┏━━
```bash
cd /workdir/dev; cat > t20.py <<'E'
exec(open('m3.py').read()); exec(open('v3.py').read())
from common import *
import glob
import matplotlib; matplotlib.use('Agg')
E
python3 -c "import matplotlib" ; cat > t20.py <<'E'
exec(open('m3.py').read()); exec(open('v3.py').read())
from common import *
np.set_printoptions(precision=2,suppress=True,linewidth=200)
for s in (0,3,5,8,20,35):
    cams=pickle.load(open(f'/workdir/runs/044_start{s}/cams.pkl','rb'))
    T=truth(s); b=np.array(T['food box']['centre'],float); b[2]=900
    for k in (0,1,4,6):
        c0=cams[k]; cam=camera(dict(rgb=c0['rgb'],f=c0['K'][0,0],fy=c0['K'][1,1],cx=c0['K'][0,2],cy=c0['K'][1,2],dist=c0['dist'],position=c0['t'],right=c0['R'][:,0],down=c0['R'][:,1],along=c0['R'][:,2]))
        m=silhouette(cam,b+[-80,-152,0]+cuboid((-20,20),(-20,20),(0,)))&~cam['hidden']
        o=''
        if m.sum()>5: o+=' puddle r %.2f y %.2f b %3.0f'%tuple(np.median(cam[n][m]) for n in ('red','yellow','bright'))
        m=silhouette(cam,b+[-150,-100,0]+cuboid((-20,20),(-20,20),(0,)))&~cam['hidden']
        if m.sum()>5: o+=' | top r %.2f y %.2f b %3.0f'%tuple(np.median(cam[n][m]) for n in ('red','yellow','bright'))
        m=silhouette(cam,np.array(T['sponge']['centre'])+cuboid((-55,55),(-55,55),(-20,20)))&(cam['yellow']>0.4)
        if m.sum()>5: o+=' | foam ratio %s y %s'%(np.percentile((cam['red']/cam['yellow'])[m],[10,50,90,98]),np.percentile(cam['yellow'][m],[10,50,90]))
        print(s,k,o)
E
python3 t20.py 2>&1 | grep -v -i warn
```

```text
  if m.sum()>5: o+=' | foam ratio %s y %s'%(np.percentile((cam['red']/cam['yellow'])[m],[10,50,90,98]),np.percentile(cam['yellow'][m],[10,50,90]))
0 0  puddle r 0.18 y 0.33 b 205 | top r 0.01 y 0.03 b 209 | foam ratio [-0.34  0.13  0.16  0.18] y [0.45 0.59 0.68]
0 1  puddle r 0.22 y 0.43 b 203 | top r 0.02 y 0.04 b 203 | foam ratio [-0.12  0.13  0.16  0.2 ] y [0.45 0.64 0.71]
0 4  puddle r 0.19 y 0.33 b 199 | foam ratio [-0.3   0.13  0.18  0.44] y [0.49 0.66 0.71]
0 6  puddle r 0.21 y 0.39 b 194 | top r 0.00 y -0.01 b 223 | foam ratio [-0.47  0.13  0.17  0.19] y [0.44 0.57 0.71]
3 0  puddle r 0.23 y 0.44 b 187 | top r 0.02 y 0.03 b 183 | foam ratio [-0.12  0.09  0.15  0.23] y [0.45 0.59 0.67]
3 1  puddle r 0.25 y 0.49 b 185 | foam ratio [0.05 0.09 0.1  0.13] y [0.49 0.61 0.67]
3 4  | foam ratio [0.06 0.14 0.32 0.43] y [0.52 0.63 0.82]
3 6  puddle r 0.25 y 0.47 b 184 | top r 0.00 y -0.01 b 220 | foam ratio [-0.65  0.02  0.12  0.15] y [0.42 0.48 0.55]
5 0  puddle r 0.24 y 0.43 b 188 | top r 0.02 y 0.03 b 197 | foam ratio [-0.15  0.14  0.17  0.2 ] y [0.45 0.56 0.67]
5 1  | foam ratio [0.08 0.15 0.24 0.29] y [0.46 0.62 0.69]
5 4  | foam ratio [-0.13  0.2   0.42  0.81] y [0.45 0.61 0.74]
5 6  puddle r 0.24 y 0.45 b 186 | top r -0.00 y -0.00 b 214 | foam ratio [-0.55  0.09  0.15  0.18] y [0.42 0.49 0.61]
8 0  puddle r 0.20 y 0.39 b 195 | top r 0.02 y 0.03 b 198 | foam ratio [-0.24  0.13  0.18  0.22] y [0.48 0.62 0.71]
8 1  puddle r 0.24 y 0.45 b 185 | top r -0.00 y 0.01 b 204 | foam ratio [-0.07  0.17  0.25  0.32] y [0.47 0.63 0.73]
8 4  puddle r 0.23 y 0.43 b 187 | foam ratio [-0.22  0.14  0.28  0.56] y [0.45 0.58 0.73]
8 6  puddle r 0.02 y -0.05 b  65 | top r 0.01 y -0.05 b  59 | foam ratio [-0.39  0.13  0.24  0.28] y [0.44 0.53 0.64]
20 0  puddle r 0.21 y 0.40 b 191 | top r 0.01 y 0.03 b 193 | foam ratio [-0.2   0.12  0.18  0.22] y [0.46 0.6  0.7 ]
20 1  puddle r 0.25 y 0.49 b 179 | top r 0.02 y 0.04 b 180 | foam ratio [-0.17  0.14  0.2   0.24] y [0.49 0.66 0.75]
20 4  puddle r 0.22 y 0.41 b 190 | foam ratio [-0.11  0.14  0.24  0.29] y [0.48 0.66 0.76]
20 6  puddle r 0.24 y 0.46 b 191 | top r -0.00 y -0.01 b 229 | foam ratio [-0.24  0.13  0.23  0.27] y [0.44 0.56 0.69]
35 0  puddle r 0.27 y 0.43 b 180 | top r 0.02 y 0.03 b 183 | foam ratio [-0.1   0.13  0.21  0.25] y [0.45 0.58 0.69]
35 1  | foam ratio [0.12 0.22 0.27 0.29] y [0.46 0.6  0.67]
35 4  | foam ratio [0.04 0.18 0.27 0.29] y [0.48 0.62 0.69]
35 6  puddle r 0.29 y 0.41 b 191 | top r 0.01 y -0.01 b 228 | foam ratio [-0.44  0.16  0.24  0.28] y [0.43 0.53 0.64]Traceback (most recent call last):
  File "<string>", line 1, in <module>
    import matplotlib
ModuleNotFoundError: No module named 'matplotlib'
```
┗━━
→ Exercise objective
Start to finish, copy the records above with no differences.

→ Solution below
```bash
cd /workdir/dev; cat > t20.py <<'E'
exec(open('m3.py').read()); exec(open('v3.py').read())
from common import *
import glob
import matplotlib; matplotlib.use('Agg')
E
python3 -c "import matplotlib" ; cat > t20.py <<'E'
exec(open('m3.py').read()); exec(open('v3.py').read())
from common import *
np.set_printoptions(precision=2,suppress=True,linewidth=200)
for s in (0,3,5,8,20,35):
    cams=pickle.load(open(f'/workdir/runs/044_start{s}/cams.pkl','rb'))
    T=truth(s); b=np.array(T['food box']['centre'],float); b[2]=900
    for k in (0,1,4,6):
        c0=cams[k]; cam=camera(dict(rgb=c0['rgb'],f=c0['K'][0,0],fy=c0['K'][1,1],cx=c0['K'][0,2],cy=c0['K'][1,2],dist=c0['dist'],position=c0['t'],right=c0['R'][:,0],down=c0['R'][:,1],along=c0['R'][:,2]))
        m=silhouette(cam,b+[-80,-152,0]+cuboid((-20,20),(-20,20),(0,)))&~cam['hidden']
        o=''
        if m.sum()>5: o+=' puddle r %.2f y %.2f b %3.0f'%tuple(np.median(cam[n][m]) for n in ('red','yellow','bright'))
        m=silhouette(cam,b+[-150,-100,0]+cuboid((-20,20),(-20,20),(0,)))&~cam['hidden']
        if m.sum()>5: o+=' | top r %.2f y %.2f b %3.0f'%tuple(np.median(cam[n][m]) for n in ('red','yellow','bright'))
        m=silhouette(cam,np.array(T['sponge']['centre'])+cuboid((-55,55),(-55,55),(-20,20)))&(cam['yellow']>0.4)
        if m.sum()>5: o+=' | foam ratio %s y %s'%(np.percentile((cam['red']/cam['yellow'])[m],[10,50,90,98]),np.percentile(cam['yellow'][m],[10,50,90]))
        print(s,k,o)
E
python3 t20.py 2>&1 | grep -v -i warn
```

```text
  if m.sum()>5: o+=' | foam ratio %s y %s'%(np.percentile((cam['red']/cam['yellow'])[m],[10,50,90,98]),np.percentile(cam['yellow'][m],[10,50,90]))
0 0  puddle r 0.18 y 0.33 b 205 | top r 0.01 y 0.03 b 209 | foam ratio [-0.34  0.13  0.16  0.18] y [0.45 0.59 0.68]
0 1  puddle r 0.22 y 0.43 b 203 | top r 0.02 y 0.04 b 203 | foam ratio [-0.12  0.13  0.16  0.2 ] y [0.45 0.64 0.71]
0 4  puddle r 0.19 y 0.33 b 199 | foam ratio [-0.3   0.13  0.18  0.44] y [0.49 0.66 0.71]
0 6  puddle r 0.21 y 0.39 b 194 | top r 0.00 y -0.01 b 223 | foam ratio [-0.47  0.13  0.17  0.19] y [0.44 0.57 0.71]
3 0  puddle r 0.23 y 0.44 b 187 | top r 0.02 y 0.03 b 183 | foam ratio [-0.12  0.09  0.15  0.23] y [0.45 0.59 0.67]
3 1  puddle r 0.25 y 0.49 b 185 | foam ratio [0.05 0.09 0.1  0.13] y [0.49 0.61 0.67]
3 4  | foam ratio [0.06 0.14 0.32 0.43] y [0.52 0.63 0.82]
3 6  puddle r 0.25 y 0.47 b 184 | top r 0.00 y -0.01 b 220 | foam ratio [-0.65  0.02  0.12  0.15] y [0.42 0.48 0.55]
5 0  puddle r 0.24 y 0.43 b 188 | top r 0.02 y 0.03 b 197 | foam ratio [-0.15  0.14  0.17  0.2 ] y [0.45 0.56 0.67]
5 1  | foam ratio [0.08 0.15 0.24 0.29] y [0.46 0.62 0.69]
5 4  | foam ratio [-0.13  0.2   0.42  0.81] y [0.45 0.61 0.74]
5 6  puddle r 0.24 y 0.45 b 186 | top r -0.00 y -0.00 b 214 | foam ratio [-0.55  0.09  0.15  0.18] y [0.42 0.49 0.61]
8 0  puddle r 0.20 y 0.39 b 195 | top r 0.02 y 0.03 b 198 | foam ratio [-0.24  0.13  0.18  0.22] y [0.48 0.62 0.71]
8 1  puddle r 0.24 y 0.45 b 185 | top r -0.00 y 0.01 b 204 | foam ratio [-0.07  0.17  0.25  0.32] y [0.47 0.63 0.73]
8 4  puddle r 0.23 y 0.43 b 187 | foam ratio [-0.22  0.14  0.28  0.56] y [0.45 0.58 0.73]
8 6  puddle r 0.02 y -0.05 b  65 | top r 0.01 y -0.05 b  59 | foam ratio [-0.39  0.13  0.24  0.28] y [0.44 0.53 0.64]
20 0  puddle r 0.21 y 0.40 b 191 | top r 0.01 y 0.03 b 193 | foam ratio [-0.2   0.12  0.18  0.22] y [0.46 0.6  0.7 ]
20 1  puddle r 0.25 y 0.49 b 179 | top r 0.02 y 0.04 b 180 | foam ratio [-0.17  0.14  0.2   0.24] y [0.49 0.66 0.75]
20 4  puddle r 0.22 y 0.41 b 190 | foam ratio [-0.11  0.14  0.24  0.29] y [0.48 0.66 0.76]
20 6  puddle r 0.24 y 0.46 b 191 | top r -0.00 y -0.01 b 229 | foam ratio [-0.24  0.13  0.23  0.27] y [0.44 0.56 0.69]
35 0  puddle r 0.27 y 0.43 b 180 | top r 0.02 y 0.03 b 183 | foam ratio [-0.1   0.13  0.21  0.25] y [0.45 0.58 0.69]
35 1  | foam ratio [0.12 0.22 0.27 0.29] y [0.46 0.6  0.67]
35 4  | foam ratio [0.04 0.18 0.27 0.29] y [0.48 0.62 0.69]
35 6  puddle r 0.29 y 0.41 b 191 | top r 0.01 y -0.01 b 228 | foam ratio [-0.44  0.16  0.24  0.28] y [0.43 0.53 0.64]Traceback (most recent call last):
  File "<string>", line 1, in <module>
    import matplotlib
ModuleNotFoundError: No module named 'matplotlib'
```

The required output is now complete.